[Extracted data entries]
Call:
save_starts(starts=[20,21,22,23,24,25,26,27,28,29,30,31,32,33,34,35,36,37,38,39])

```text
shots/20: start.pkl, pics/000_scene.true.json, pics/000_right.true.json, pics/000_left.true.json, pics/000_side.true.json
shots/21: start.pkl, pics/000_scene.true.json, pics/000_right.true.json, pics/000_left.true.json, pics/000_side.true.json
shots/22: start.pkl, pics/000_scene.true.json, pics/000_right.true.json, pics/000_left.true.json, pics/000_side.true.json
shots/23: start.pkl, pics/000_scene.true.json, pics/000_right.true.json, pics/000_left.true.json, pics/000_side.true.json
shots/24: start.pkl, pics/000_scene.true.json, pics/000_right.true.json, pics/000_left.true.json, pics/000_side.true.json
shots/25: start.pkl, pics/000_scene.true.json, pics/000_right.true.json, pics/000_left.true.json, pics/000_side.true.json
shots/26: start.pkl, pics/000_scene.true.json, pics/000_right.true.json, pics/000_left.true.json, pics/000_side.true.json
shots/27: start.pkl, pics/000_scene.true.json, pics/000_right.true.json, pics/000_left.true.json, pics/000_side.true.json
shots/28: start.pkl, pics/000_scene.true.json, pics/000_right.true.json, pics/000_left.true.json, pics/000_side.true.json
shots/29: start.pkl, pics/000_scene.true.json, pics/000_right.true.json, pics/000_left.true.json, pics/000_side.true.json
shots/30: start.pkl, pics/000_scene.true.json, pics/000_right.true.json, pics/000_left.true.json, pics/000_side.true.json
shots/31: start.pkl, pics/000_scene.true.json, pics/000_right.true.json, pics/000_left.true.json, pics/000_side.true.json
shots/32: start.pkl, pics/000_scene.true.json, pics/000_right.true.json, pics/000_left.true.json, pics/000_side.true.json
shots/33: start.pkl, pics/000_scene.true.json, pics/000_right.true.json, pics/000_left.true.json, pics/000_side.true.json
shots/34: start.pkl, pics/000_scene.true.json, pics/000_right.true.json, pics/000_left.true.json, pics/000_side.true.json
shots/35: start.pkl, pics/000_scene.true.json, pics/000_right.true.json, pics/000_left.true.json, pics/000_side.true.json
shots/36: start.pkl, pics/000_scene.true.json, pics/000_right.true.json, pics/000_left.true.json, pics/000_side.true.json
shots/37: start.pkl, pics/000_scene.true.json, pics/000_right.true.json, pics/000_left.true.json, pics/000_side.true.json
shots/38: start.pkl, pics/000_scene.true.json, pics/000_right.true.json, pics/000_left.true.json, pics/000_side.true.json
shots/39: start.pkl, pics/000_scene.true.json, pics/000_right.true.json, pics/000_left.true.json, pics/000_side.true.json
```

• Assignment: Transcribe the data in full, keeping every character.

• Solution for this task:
Call:
save_starts(starts=[20,21,22,23,24,25,26,27,28,29,30,31,32,33,34,35,36,37,38,39])

```text
shots/20: start.pkl, pics/000_scene.true.json, pics/000_right.true.json, pics/000_left.true.json, pics/000_side.true.json
shots/21: start.pkl, pics/000_scene.true.json, pics/000_right.true.json, pics/000_left.true.json, pics/000_side.true.json
shots/22: start.pkl, pics/000_scene.true.json, pics/000_right.true.json, pics/000_left.true.json, pics/000_side.true.json
shots/23: start.pkl, pics/000_scene.true.json, pics/000_right.true.json, pics/000_left.true.json, pics/000_side.true.json
shots/24: start.pkl, pics/000_scene.true.json, pics/000_right.true.json, pics/000_left.true.json, pics/000_side.true.json
shots/25: start.pkl, pics/000_scene.true.json, pics/000_right.true.json, pics/000_left.true.json, pics/000_side.true.json
shots/26: start.pkl, pics/000_scene.true.json, pics/000_right.true.json, pics/000_left.true.json, pics/000_side.true.json
shots/27: start.pkl, pics/000_scene.true.json, pics/000_right.true.json, pics/000_left.true.json, pics/000_side.true.json
shots/28: start.pkl, pics/000_scene.true.json, pics/000_right.true.json, pics/000_left.true.json, pics/000_side.true.json
shots/29: start.pkl, pics/000_scene.true.json, pics/000_right.true.json, pics/000_left.true.json, pics/000_side.true.json
shots/30: start.pkl, pics/000_scene.true.json, pics/000_right.true.json, pics/000_left.true.json, pics/000_side.true.json
shots/31: start.pkl, pics/000_scene.true.json, pics/000_right.true.json, pics/000_left.true.json, pics/000_side.true.json
shots/32: start.pkl, pics/000_scene.true.json, pics/000_right.true.json, pics/000_left.true.json, pics/000_side.true.json
shots/33: start.pkl, pics/000_scene.true.json, pics/000_right.true.json, pics/000_left.true.json, pics/000_side.true.json
shots/34: start.pkl, pics/000_scene.true.json, pics/000_right.true.json, pics/000_left.true.json, pics/000_side.true.json
shots/35: start.pkl, pics/000_scene.true.json, pics/000_right.true.json, pics/000_left.true.json, pics/000_side.true.json
shots/36: start.pkl, pics/000_scene.true.json, pics/000_right.true.json, pics/000_left.true.json, pics/000_side.true.json
shots/37: start.pkl, pics/000_scene.true.json, pics/000_right.true.json, pics/000_left.true.json, pics/000_side.true.json
shots/38: start.pkl, pics/000_scene.true.json, pics/000_right.true.json, pics/000_left.true.json, pics/000_side.true.json
shots/39: start.pkl, pics/000_scene.true.json, pics/000_right.true.json, pics/000_left.true.json, pics/000_side.true.json
```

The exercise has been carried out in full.